El senador Tim Kaine, de Virginia —quien impulsa la resolución sobre poderes de guerra junto al también demócrata Adam Schiff, de California, y el republicano Rand Paul, de Kentucky—, dijo que la iniciativa responde a los repetidos ataques estadounidenses contra embarcaciones frente a las costas venezolanas.
Se han producido al menos cinco ataques de este tipo, que la administración Trump justifica como parte de una campaña contra el narcotráfico. Las operaciones han dejado al menos 27 muertos.
Kaine recordó que la Constitución estadounidense establece que solo el Congreso, y no el presidente, puede autorizar una guerra, salvo en el caso de ataques limitados y de corta duración.
La campaña de la Casa Blanca en el sur del Caribe lleva varias semanas en marcha. Trump también ha sugerido la posibilidad de ataques terrestres contra Venezuela y reveló el miércoles que autorizó a la CIA a realizar operaciones encubiertas dentro del país sudamericano.
“Está claro que no hay ninguna autorización del Congreso para esta acción”, dijo Kaine a los periodistas.
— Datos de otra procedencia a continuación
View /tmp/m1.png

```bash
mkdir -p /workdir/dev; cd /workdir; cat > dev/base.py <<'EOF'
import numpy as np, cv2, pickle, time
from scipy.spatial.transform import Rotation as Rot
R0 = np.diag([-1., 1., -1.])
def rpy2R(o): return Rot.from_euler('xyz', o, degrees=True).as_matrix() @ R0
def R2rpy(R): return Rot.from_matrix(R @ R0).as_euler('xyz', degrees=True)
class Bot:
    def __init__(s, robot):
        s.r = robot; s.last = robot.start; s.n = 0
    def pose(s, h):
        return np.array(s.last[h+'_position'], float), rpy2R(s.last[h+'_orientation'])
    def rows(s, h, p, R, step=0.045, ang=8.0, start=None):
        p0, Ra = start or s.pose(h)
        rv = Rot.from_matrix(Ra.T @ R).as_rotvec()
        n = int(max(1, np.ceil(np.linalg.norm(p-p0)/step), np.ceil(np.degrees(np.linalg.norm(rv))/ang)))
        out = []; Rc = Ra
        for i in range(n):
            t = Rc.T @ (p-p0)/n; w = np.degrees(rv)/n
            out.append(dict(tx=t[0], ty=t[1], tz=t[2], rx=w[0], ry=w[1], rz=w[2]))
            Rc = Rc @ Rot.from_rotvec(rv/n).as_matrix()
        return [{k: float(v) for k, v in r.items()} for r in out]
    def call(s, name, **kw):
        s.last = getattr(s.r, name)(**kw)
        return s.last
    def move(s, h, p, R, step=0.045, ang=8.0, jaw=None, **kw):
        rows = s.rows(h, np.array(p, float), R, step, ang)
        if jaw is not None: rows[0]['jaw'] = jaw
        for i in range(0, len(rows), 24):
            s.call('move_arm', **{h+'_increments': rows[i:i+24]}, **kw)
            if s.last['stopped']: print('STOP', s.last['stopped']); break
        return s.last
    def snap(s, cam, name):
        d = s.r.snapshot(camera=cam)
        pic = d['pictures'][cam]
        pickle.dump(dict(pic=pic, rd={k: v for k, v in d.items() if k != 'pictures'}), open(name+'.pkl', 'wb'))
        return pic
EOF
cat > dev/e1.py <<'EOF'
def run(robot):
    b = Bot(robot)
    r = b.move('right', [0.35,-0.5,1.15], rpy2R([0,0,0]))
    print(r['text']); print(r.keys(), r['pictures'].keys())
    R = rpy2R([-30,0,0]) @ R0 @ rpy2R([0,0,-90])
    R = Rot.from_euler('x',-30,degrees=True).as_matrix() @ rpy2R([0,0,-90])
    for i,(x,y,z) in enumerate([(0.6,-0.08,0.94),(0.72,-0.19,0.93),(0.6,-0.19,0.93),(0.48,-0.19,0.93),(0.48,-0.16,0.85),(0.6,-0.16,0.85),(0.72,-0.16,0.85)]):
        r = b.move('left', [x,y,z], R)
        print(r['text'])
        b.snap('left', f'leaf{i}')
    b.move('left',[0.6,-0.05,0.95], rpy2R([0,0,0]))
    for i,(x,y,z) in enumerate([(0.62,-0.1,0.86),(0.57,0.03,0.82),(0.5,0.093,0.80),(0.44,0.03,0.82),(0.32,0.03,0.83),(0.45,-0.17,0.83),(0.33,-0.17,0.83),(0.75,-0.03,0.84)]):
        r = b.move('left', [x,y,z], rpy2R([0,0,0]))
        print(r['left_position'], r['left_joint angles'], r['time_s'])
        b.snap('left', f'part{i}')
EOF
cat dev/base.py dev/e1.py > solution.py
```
Los ataques han llevado a varios expertos legales a cuestionar si Estados Unidos está violando el derecho internacional. Colombia, que ha condenado las operaciones, afirmó que una de las embarcaciones atacadas era de bandera colombiana y con ciudadanos colombianos a bordo, algo que la administración Trump calificó como “infundado”.
El anuncio sorpresivo del jueves de que el almirante a cargo de las fuerzas militares estadounidenses en América Latina renunciará a fin de año incrementó aún más las dudas sobre la operación.
Venezuela solicitó al Consejo de Seguridad de la ONU que determine si los ataques son ilegales, según una carta vista por Reuters.
La Casa Blanca sostiene que está luchando contra grupos narcoterroristas venezolanos, por lo que los ataques serían legítimos.
Miembros del Congreso de ambos partidos han denunciado la falta de información sobre las operaciones: no se sabe quiénes murieron, qué pruebas existen de narcotráfico, cuál es el costo del despliegue ni cuál es la estrategia a largo plazo para América Latina.
“Es un agujero negro total”, señaló Kaine.
También criticó que la administración no haya explicado por qué optó por destruir las embarcaciones, matando a todos los ocupantes, en lugar de interceptarlas. Trump había dicho el miércoles que interceptar barcos de droga era “políticamente correcto” pero no había frenado el narcotráfico.
El Senado bloqueó una resolución similar la semana pasada por un estrecho margen de 51 a 48 votos, en su mayoría siguiendo líneas partidarias: dos republicanos la apoyaron y un demócrata la rechazó. Los republicanos defendieron que Trump solo estaba cumpliendo una promesa de campaña de atacar a los cárteles de la droga.
Kaine dijo esperar que la nueva resolución —que prohibiría cualquier acción militar contra o dentro de Venezuela sin autorización del Congreso— obtenga algunos votos republicanos más.
“El ejército no está para que podamos matar a quien queramos en cualquier parte del mundo solo porque el presidente los puso en una lista secreta”, advirtió.
“Tal vez sea optimista, pero creo que llegará un punto en que más republicanos digan: ‘Un momento, esperen un segundo’”, añadió.